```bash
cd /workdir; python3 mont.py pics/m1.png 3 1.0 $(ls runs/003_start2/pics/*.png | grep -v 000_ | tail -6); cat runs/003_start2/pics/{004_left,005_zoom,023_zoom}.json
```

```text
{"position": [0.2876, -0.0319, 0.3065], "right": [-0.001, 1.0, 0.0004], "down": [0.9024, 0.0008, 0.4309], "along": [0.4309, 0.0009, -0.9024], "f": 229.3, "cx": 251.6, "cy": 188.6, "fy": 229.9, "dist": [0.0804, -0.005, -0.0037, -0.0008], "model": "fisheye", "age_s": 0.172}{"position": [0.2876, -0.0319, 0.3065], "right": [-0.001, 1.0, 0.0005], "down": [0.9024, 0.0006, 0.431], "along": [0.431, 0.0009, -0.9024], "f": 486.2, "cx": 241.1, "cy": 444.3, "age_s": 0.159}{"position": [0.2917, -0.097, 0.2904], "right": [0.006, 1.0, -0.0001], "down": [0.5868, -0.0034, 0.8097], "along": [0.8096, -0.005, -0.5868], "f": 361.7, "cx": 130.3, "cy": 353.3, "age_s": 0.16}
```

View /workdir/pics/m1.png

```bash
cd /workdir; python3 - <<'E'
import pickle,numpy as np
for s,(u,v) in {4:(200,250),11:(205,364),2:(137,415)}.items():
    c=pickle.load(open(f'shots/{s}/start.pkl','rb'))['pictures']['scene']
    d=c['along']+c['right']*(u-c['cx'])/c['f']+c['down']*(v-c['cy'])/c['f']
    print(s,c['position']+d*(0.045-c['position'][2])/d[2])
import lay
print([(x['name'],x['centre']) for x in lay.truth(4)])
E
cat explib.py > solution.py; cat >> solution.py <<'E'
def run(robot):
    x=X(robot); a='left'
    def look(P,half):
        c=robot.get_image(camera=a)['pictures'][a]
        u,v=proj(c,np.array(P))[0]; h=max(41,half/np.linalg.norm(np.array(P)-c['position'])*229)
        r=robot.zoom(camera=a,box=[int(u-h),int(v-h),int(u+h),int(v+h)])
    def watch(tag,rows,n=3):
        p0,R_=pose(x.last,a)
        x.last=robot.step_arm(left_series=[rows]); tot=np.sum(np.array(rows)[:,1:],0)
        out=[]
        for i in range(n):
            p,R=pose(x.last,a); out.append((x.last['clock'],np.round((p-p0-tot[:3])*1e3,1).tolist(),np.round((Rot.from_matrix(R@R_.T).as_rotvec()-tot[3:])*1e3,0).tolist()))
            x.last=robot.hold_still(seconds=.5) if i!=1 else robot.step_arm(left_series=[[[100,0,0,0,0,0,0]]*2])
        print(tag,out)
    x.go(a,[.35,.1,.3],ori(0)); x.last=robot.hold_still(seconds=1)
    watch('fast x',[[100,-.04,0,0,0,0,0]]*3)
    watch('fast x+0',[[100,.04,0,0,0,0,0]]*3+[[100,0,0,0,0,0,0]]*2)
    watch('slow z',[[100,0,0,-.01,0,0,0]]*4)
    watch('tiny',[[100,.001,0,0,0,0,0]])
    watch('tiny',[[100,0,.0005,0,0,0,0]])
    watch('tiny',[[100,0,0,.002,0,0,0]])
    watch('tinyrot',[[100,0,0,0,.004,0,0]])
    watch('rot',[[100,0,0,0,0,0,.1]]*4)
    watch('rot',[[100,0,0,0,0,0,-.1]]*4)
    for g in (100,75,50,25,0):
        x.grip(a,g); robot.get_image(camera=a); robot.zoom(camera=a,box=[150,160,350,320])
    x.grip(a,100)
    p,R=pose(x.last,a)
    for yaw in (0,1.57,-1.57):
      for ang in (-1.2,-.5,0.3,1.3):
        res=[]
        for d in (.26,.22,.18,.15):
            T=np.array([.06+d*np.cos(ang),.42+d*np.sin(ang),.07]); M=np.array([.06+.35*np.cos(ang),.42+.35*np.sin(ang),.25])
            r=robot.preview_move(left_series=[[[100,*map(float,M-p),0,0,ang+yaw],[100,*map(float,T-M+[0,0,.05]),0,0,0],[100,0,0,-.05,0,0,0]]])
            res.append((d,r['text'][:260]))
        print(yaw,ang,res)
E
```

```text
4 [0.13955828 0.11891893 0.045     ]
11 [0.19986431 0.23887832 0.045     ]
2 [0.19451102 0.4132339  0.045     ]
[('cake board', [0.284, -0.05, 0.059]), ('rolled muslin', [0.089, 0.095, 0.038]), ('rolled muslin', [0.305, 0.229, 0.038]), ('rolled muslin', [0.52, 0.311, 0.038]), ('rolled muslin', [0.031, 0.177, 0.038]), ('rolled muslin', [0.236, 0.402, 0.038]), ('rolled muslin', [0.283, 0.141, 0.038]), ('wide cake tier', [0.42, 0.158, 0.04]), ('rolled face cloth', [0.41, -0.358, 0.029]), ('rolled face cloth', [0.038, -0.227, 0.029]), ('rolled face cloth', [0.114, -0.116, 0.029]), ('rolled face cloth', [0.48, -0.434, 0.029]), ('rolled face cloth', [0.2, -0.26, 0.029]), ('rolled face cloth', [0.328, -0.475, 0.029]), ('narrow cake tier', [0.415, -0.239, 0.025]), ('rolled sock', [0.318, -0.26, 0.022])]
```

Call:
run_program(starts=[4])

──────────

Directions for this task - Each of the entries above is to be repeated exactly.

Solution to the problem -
```bash
cd /workdir; python3 mont.py pics/m1.png 3 1.0 $(ls runs/003_start2/pics/*.png | grep -v 000_ | tail -6); cat runs/003_start2/pics/{004_left,005_zoom,023_zoom}.json
```

```text
{"position": [0.2876, -0.0319, 0.3065], "right": [-0.001, 1.0, 0.0004], "down": [0.9024, 0.0008, 0.4309], "along": [0.4309, 0.0009, -0.9024], "f": 229.3, "cx": 251.6, "cy": 188.6, "fy": 229.9, "dist": [0.0804, -0.005, -0.0037, -0.0008], "model": "fisheye", "age_s": 0.172}{"position": [0.2876, -0.0319, 0.3065], "right": [-0.001, 1.0, 0.0005], "down": [0.9024, 0.0006, 0.431], "along": [0.431, 0.0009, -0.9024], "f": 486.2, "cx": 241.1, "cy": 444.3, "age_s": 0.159}{"position": [0.2917, -0.097, 0.2904], "right": [0.006, 1.0, -0.0001], "down": [0.5868, -0.0034, 0.8097], "along": [0.8096, -0.005, -0.5868], "f": 361.7, "cx": 130.3, "cy": 353.3, "age_s": 0.16}
```

View /workdir/pics/m1.png

```bash
cd /workdir; python3 - <<'E'
import pickle,numpy as np
for s,(u,v) in {4:(200,250),11:(205,364),2:(137,415)}.items():
    c=pickle.load(open(f'shots/{s}/start.pkl','rb'))['pictures']['scene']
    d=c['along']+c['right']*(u-c['cx'])/c['f']+c['down']*(v-c['cy'])/c['f']
    print(s,c['position']+d*(0.045-c['position'][2])/d[2])
import lay
print([(x['name'],x['centre']) for x in lay.truth(4)])
E
cat explib.py > solution.py; cat >> solution.py <<'E'
def run(robot):
    x=X(robot); a='left'
    def look(P,half):
        c=robot.get_image(camera=a)['pictures'][a]
        u,v=proj(c,np.array(P))[0]; h=max(41,half/np.linalg.norm(np.array(P)-c['position'])*229)
        r=robot.zoom(camera=a,box=[int(u-h),int(v-h),int(u+h),int(v+h)])
    def watch(tag,rows,n=3):
        p0,R_=pose(x.last,a)
        x.last=robot.step_arm(left_series=[rows]); tot=np.sum(np.array(rows)[:,1:],0)
        out=[]
        for i in range(n):
            p,R=pose(x.last,a); out.append((x.last['clock'],np.round((p-p0-tot[:3])*1e3,1).tolist(),np.round((Rot.from_matrix(R@R_.T).as_rotvec()-tot[3:])*1e3,0).tolist()))
            x.last=robot.hold_still(seconds=.5) if i!=1 else robot.step_arm(left_series=[[[100,0,0,0,0,0,0]]*2])
        print(tag,out)
    x.go(a,[.35,.1,.3],ori(0)); x.last=robot.hold_still(seconds=1)
    watch('fast x',[[100,-.04,0,0,0,0,0]]*3)
    watch('fast x+0',[[100,.04,0,0,0,0,0]]*3+[[100,0,0,0,0,0,0]]*2)
    watch('slow z',[[100,0,0,-.01,0,0,0]]*4)
    watch('tiny',[[100,.001,0,0,0,0,0]])
    watch('tiny',[[100,0,.0005,0,0,0,0]])
    watch('tiny',[[100,0,0,.002,0,0,0]])
    watch('tinyrot',[[100,0,0,0,.004,0,0]])
    watch('rot',[[100,0,0,0,0,0,.1]]*4)
    watch('rot',[[100,0,0,0,0,0,-.1]]*4)
    for g in (100,75,50,25,0):
        x.grip(a,g); robot.get_image(camera=a); robot.zoom(camera=a,box=[150,160,350,320])
    x.grip(a,100)
    p,R=pose(x.last,a)
    for yaw in (0,1.57,-1.57):
      for ang in (-1.2,-.5,0.3,1.3):
        res=[]
        for d in (.26,.22,.18,.15):
            T=np.array([.06+d*np.cos(ang),.42+d*np.sin(ang),.07]); M=np.array([.06+.35*np.cos(ang),.42+.35*np.sin(ang),.25])
            r=robot.preview_move(left_series=[[[100,*map(float,M-p),0,0,ang+yaw],[100,*map(float,T-M+[0,0,.05]),0,0,0],[100,0,0,-.05,0,0,0]]])
            res.append((d,r['text'][:260]))
        print(yaw,ang,res)
E
```

```text
4 [0.13955828 0.11891893 0.045     ]
11 [0.19986431 0.23887832 0.045     ]
2 [0.19451102 0.4132339  0.045     ]
[('cake board', [0.284, -0.05, 0.059]), ('rolled muslin', [0.089, 0.095, 0.038]), ('rolled muslin', [0.305, 0.229, 0.038]), ('rolled muslin', [0.52, 0.311, 0.038]), ('rolled muslin', [0.031, 0.177, 0.038]), ('rolled muslin', [0.236, 0.402, 0.038]), ('rolled muslin', [0.283, 0.141, 0.038]), ('wide cake tier', [0.42, 0.158, 0.04]), ('rolled face cloth', [0.41, -0.358, 0.029]), ('rolled face cloth', [0.038, -0.227, 0.029]), ('rolled face cloth', [0.114, -0.116, 0.029]), ('rolled face cloth', [0.48, -0.434, 0.029]), ('rolled face cloth', [0.2, -0.26, 0.029]), ('rolled face cloth', [0.328, -0.475, 0.029]), ('narrow cake tier', [0.415, -0.239, 0.025]), ('rolled sock', [0.318, -0.26, 0.022])]
```

Call:
run_program(starts=[4])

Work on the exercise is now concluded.